Alec Mudimu

Personal information
- Date of birth: 8 April 1995 (age 31)
- Place of birth: Harare, Zimbabwe
- Height: 6 ft 1 in (1.85 m)
- Position: Midfielder

Team information
- Current team: Holywell Town
- Number: 4

Youth career
- Sheffield Wednesday
- 2011–2012: Stalybridge Celtic

Senior career*
- Years: Team / Apps / (Gls)
- 2012–2016: Stalybridge Celtic / 42 / (5)
- 2015: → Radcliffe Borough (loan)
- 2016–2017: Northwich Victoria
- 2017: Stockport Town
- 2017–2020: Cefn Druids / 64 / (12)
- 2020–2021: Sheriff Tiraspol / 6 / (1)
- 2021: Ankaraspor / 15 / (0)
- 2021–2022: Torpedo Kutaisi / 12 / (0)
- 2022: Altrincham / 2 / (0)
- 2022: Saburtalo Tbilisi
- 2022–2023: Caernarfon Town / 5 / (0)
- 2023: Flint Town United / 5 / (0)
- 2023: Olympique de Béja / 0 / (0)
- 2024: Flint Town United / 2 / (0)
- 2025–2026: Flint Town United / 20 / (1)
- 2026–: Holywell Town / 5 / (0)

International career^{‡}
- 2018–: Zimbabwe / 24 / (0)

= Alec Mudimu =

Zimbabwean footballer (born 1995)

Alec Mudimu (born 8 April 1995) is a Zimbabwean professional footballer who plays as a midfielder] for Cymru Premier side Holywell Town.
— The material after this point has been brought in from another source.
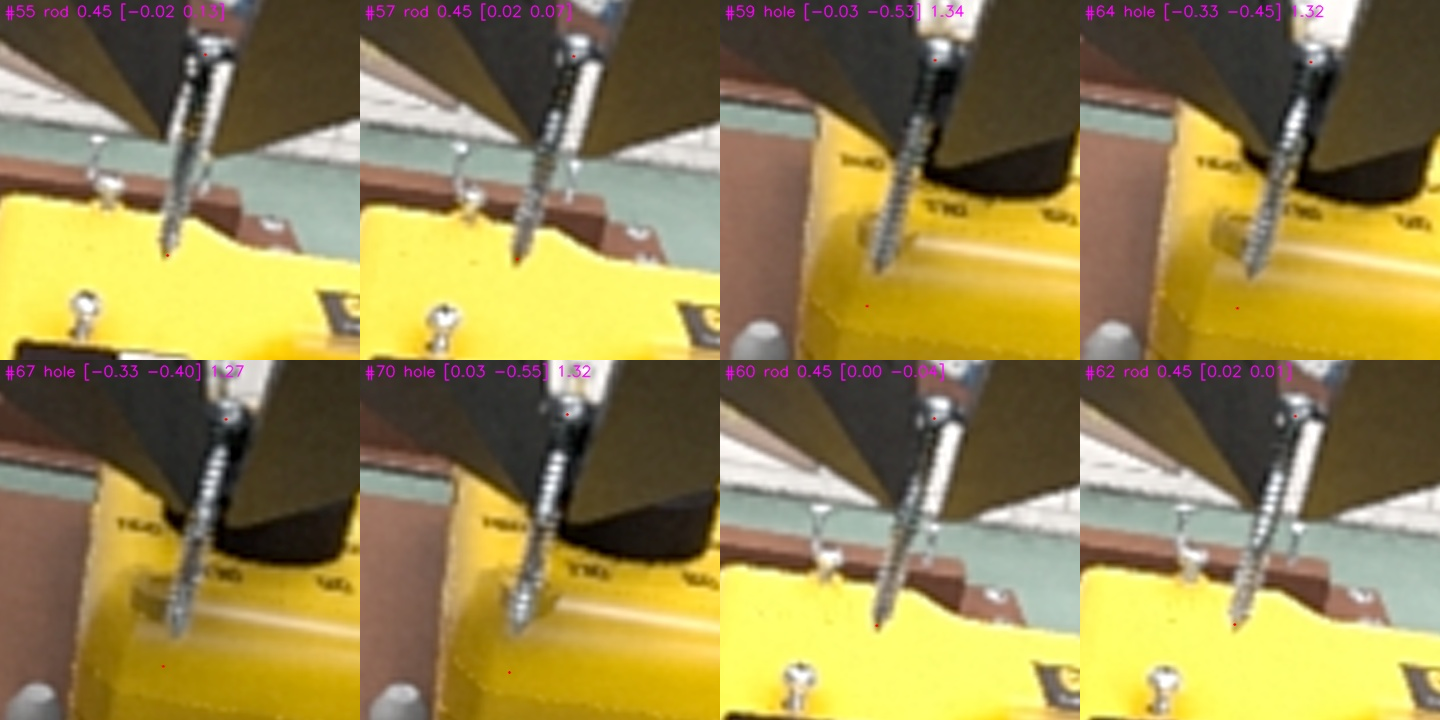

He is a Zimbabwean international player.

==Early and personal life==
Mudimu was born in Harare, Zimbabwe, and moved to England at the age of five or six, living in Hertfordshire and London.

==Club career==
Mudimu played youth football for Sheffield Wednesday and Stalybridge Celtic, joining the latter club in 2011. He made his senior debut in the 2012–13 season. He moved on loan to Radcliffe Borough in January 2015.

He later played for Northwich Victoria and Stockport Town before joining Welsh Premier League side Cefn Druids in July 2017. He made his league debut for the club on 8 September 2017 in a 4–0 away defeat to TNS. He scored his first league goal for the club on 30 September 2017 in a 2–1 away victory over Llandudno, scoring in the 18th minute. He went on trial with English Football League club Fleetwood Town in December 2017. He also spent time on trial with Rochdale.

On 11 December 2019, Moldovan club Sheriff Tiraspol announced the signing of Mudimu from 20 January 2020.

In January 2021 he signed for Turkish club Ankaraspor.

After spending time in Georgia with Torpedo Kutaisi, he returned to England in February 2022 to sign for Altrincham. On 27 February 2022, Mudimu left Altrincham after making just two league appearances for the club.

On 23 August 2022, Saburtalo Tbilisi announced the signing of Mudimu.

On 9 March 2023, he signed for Flint Town United after being released by Caernarfon Town.

On 16 August 2023, he signed for Tunisian Ligue Professionnelle 1 club Olympique Béja following his departure from Flint Town United. He was released in December 2023 after making only two appearances.

In August 2025 he returned to Flint Town United for a third spell at the club having also signed for them briefly the previous season. He departed from the club at the end of the 2025–26 season.

Ahead of the 2026–27 season he signed for newly promoted Cymru Premier side Holywell Town.

==International career==
Mudimu was called up by the Zimbabwe national team for the first time in March 2018. He made his debut in the semi-final of the 2018 Four Nations Tournament, during a penalty shootout defeat against hosts Zambia on 21 March 2018.

Mudimu was later called up to Zimbabwe's squad for the 2018 COSAFA Cup. Zimbabwe went on to win the tournament, beating Zambia in the final.

In October 2018, he was selected as part of Zimbabwe's squad for Africa Cup of Nations qualifiers.

On 11 December 2025, Mudimu was called up to the Zimbabwe squad for the 2025 Africa Cup of Nations.